Cette date est la plus proche possible du partage.
Cependant, le juge peut fixer la jouissance divise à une date plus ancienne si le choix de cette date apparaît plus favorable à la réalisation de l'égalité.'
Selon l'article 122 du code de procédure civile, constitue une fin de non-recevoir tout moyen qui tend à faire déclarer l'adversaire irrecevable en sa demande, sans examen au fond, pour défaut de droit d'agir, tel le défaut de qualité, le défaut d'intérêt, la prescription, le délai préfix, la chose jugée.

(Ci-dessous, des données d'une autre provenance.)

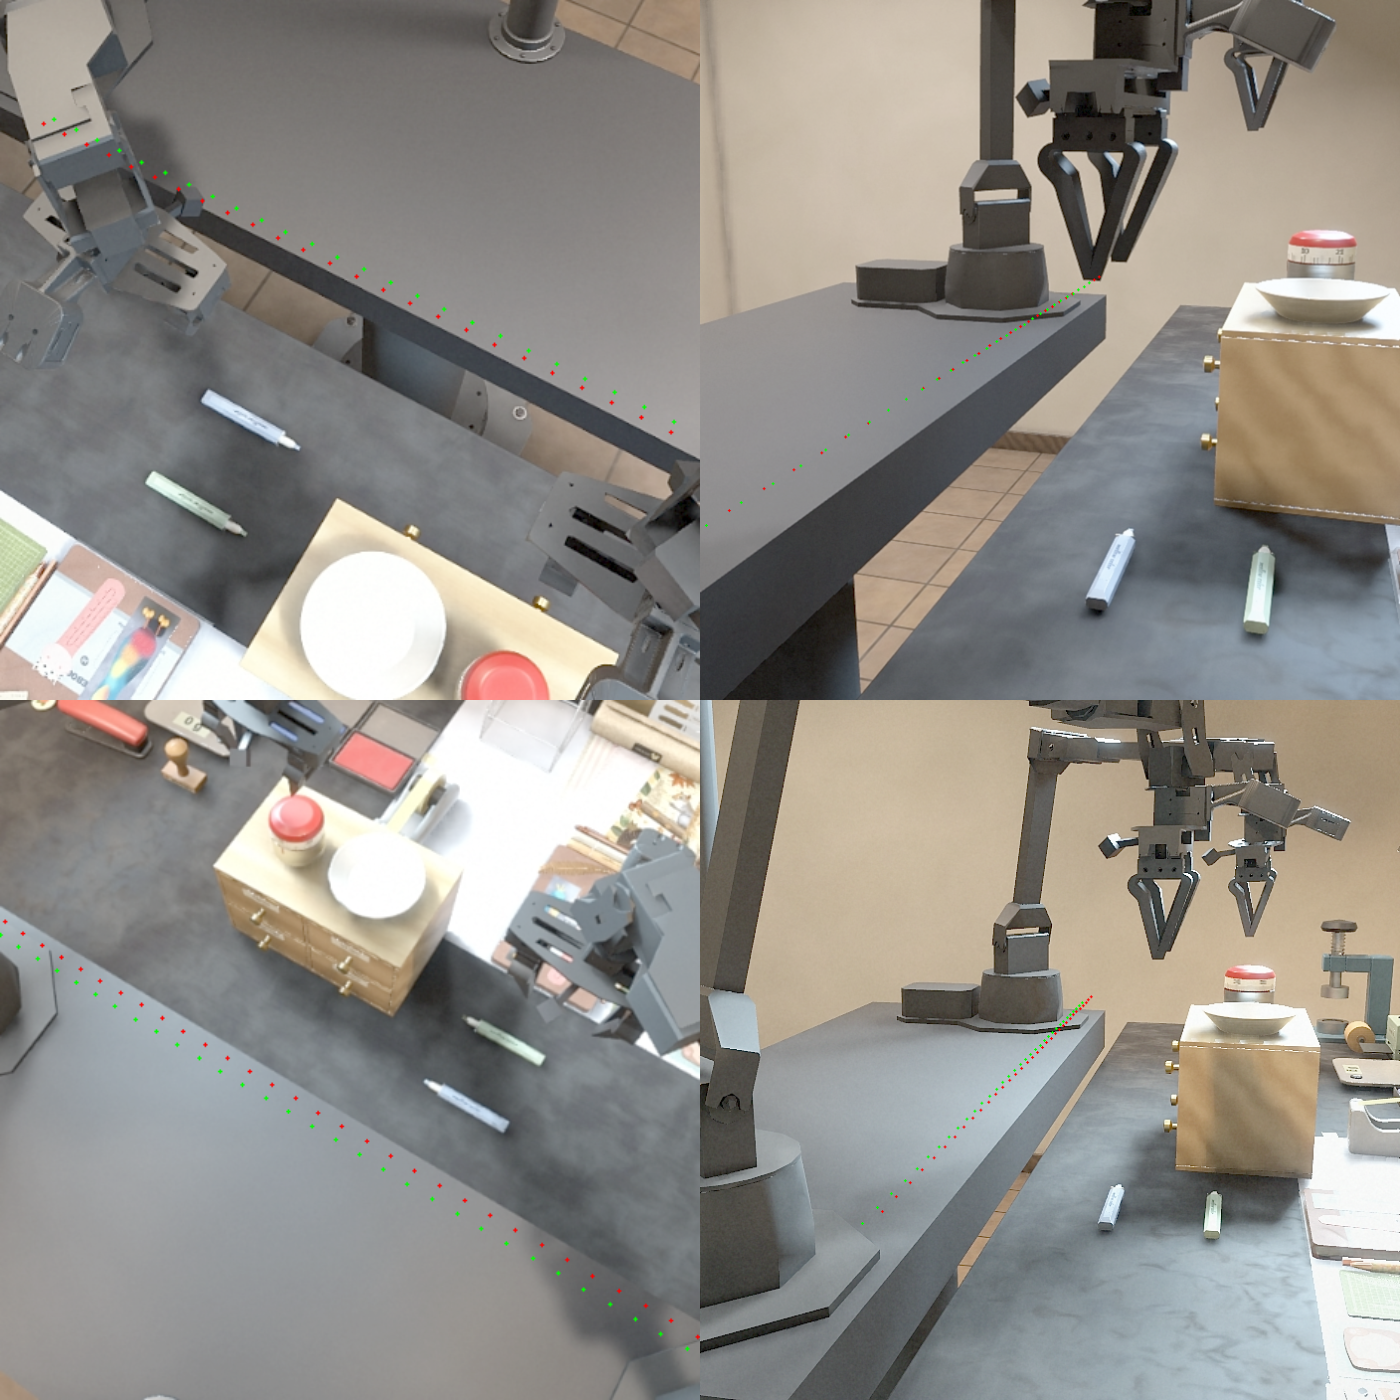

Aux termes de l'article 1355 du code civil, l'autorité de la chose jugée n'a lieu qu'à l'égard de ce qui a fait l'objet du jugement. Il faut que la chose demandée soit la même ; que la demande soit fondée sur la même cause ; que la demande soit entre les mêmes parties, et formée par elles et contre elles en la même qualité.
L'article 480 du code de procédure civile précise que le jugement qui tranche dans son dispositif tout ou partie du principal, ou celui qui statue sur une exception de procédure, une fin de non-recevoir ou tout autre incident a, dès son prononcé, l'autorité de la chose jugée relativement à la contestation qu'il tranche, et que le principal s'entend de l'objet du litige tel qu'il est déterminé par l'article 4.
L'article 4 dispose que l'objet du litige est déterminé par les prétentions respectives des parties, fixées par l'acte introductif d'instance et par les conclusions en défense, et peut être modifié par des demandes incidentes lorsque celles-ci se rattachent aux prétentions originaires par un lien suffisant.